Trump, saltándose los medios tradicionales, rompiendo con el lenguaje convencional e incluso con el decoro, electrizó a sus electores e ilustró lo aburridos que eran los viejos partidos y los candidatos almidonados. Podemos poner en duda la vigencia del programa de Trump, que, por otra parte, no aplicó, pero no se puede negar que reveló la vacuidad de los otros. Este éxito de Trump ha supuesto la derrota de las tradiciones políticas desgastadas, tanto de izquierdas como de derechas. Se ha necesitado el Covid y su desastrosa gestión de la enfermedad para que el clásico Biden ganara, y por muy poco.

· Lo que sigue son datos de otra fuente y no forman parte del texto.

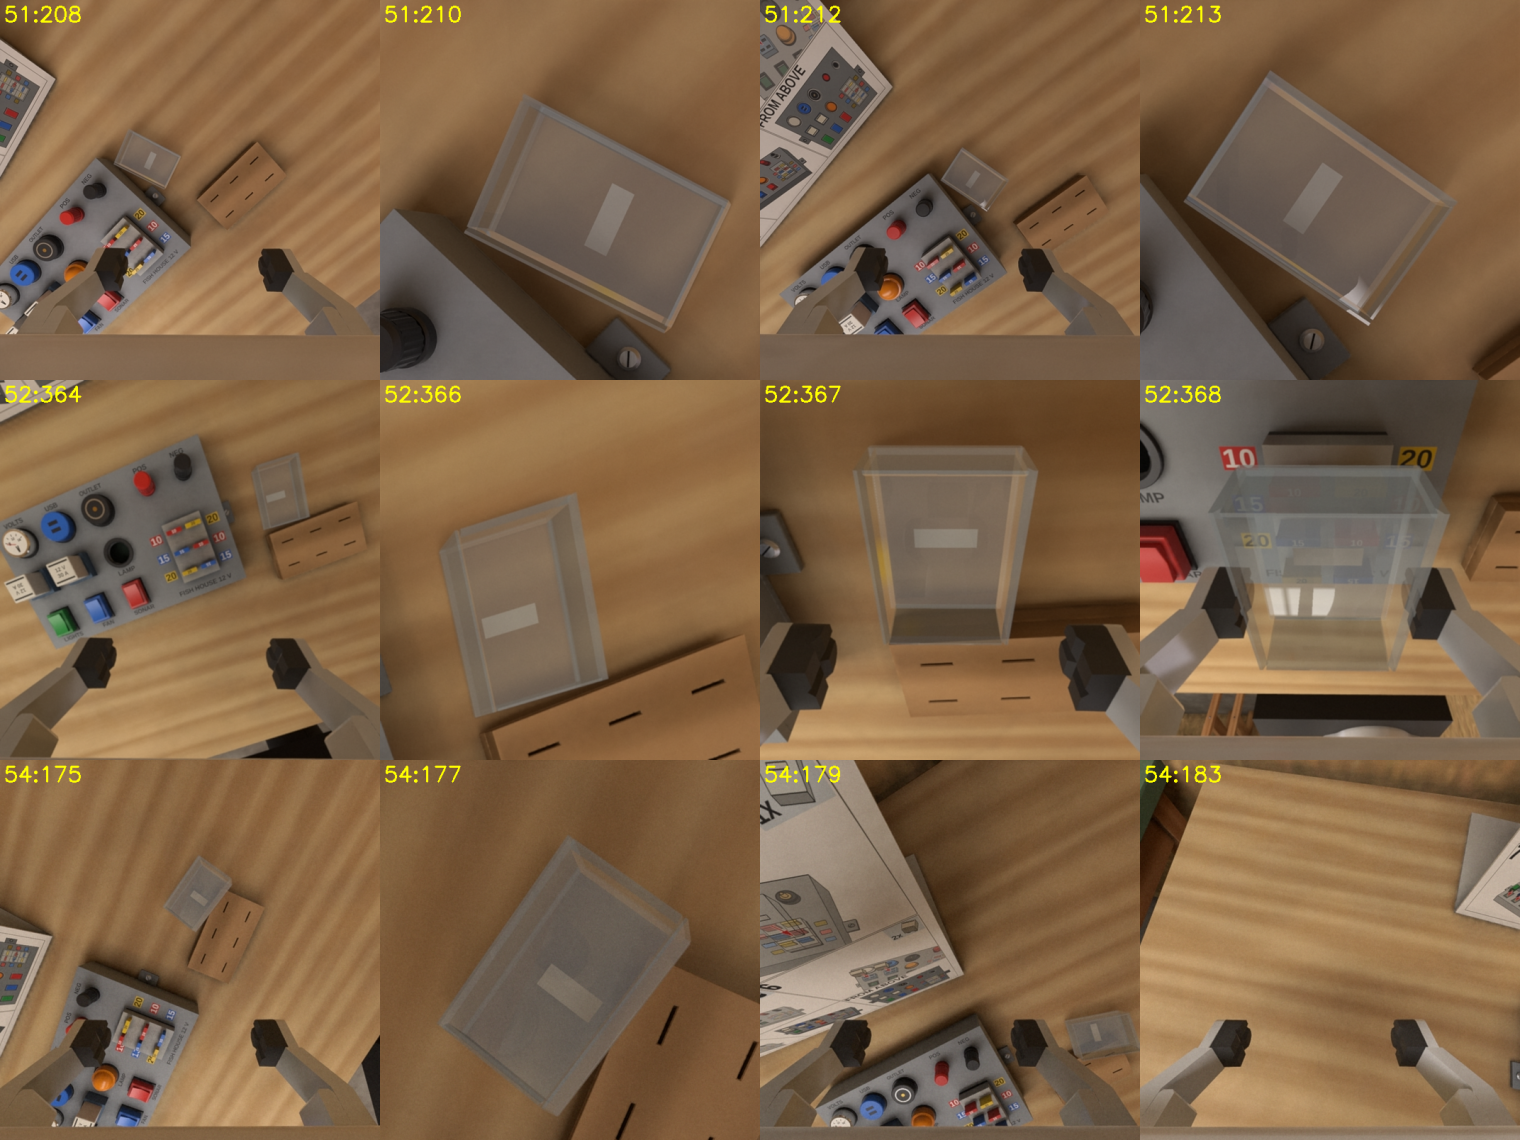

De modo que no nos engañemos con el resultado final: los partidos y candidatos tradicionales se ven afectados por un inmovilismo esencial, y si no se renuevan, tarde o temprano serán barridos, en todas las democracias, por los clones de Trump.

Las elecciones de 2016, segundo legado que hay que considerar, subrayan lo persistentes que son las pasiones nacionalistas, xenófobas y antielitistas: en nuestros países, los votantes se dividen ahora por igual entre los arraigados y los desarraigados, los que son de aquí y los que se sienten de todas partes. Trump ha demostrado que el viejo nacionalismo, lejos de ser arcaico, une tanto, si no más, que la adhesión al globalismo, el multiculturalismo y las políticas transnacionales, lo que, obviamente, es válido para la UE, como demuestran los gobiernos actuales de Polonia y Hungría, nacionales y cristianos, mientras se embolsan los subsidios europeos. En definitiva, la demagogia es políticamente rentable, porque responde a un deseo persistente de identidad nacional y cultural de la mitad de la población: el trumpismo es ciertamente una receta electoral. ¿Pero es un método de gobierno?

En este sentido, el historial de Trump es desastroso. Tercer legado: no ha dado una respuesta seria a los problemas reales que ha planteado. ¿En el interior? Inmigración, desindustrialización, desigualdad ante la enfermedad, agravamiento de las desigualdades sociales, drogadicción, racismo. Sin respuesta, ni siquiera el esbozo de una reflexión. ¿En el exterior? Corea del Norte, Irán, China, guerras interminables en Oriente Próximo y el Cuerno de África, presunto terrorismo islámico. Trump ha dejado todas estas amenazas en el mismo estado en que las encontró. El único cumplido que podemos hacerle es que no ha añadido otra crisis o guerra a las que ya existían.

¿Esta incapacidad para gobernar, para decidir sobre cualquier asunto, se debe a la personalidad caprichosa de Trump o es inherente al populo-trumpismo? A ambos, sin duda. La experiencia con Trump demuestra que una máquina para ganar las elecciones no permite, sin embargo, dirigir una nación: el nacionalismo puede calentar los corazones, pero ha demostrado que no tiene ningún efecto sobre las desigualdades sociales ni las maniobras de China o Corea del Norte. El desastre del Covid, que ha arrasado en Estados Unidos incluso más que en Europa, es, en este sentido, una revelación significativa de los límites del populo-trumpismo: el virus es transnacional, de modo que la estrategia para hacerle frente solo puede ser mundial. Trump no lo ha entendido, porque la globalización, que ahora es un hecho, no coincide con su ideología. La paradoja última del trumpismo es que saldremos de la pandemia, comenzando por los estadounidenses, gracias a vacunas sin identidad nacional, desarrolladas conjuntamente en Alemania, India, Gran Bretaña, Francia y otros países tanto como en Estados Unidos.

En resumidas cuentas, el verdadero legado de Trump es que el populo-trumpismo no funciona porque ya no es actual; esta observación nos obliga a imaginar alternativas claras y comprensibles para todos, algo de lo que aún parecen muy distantes los partidos tradicionales en Occidente. Limitarse a rechazar a Trump y el populo-trumpismo no es una solución a largo plazo, pero el programa político para una sociedad abierta aún está por escribir.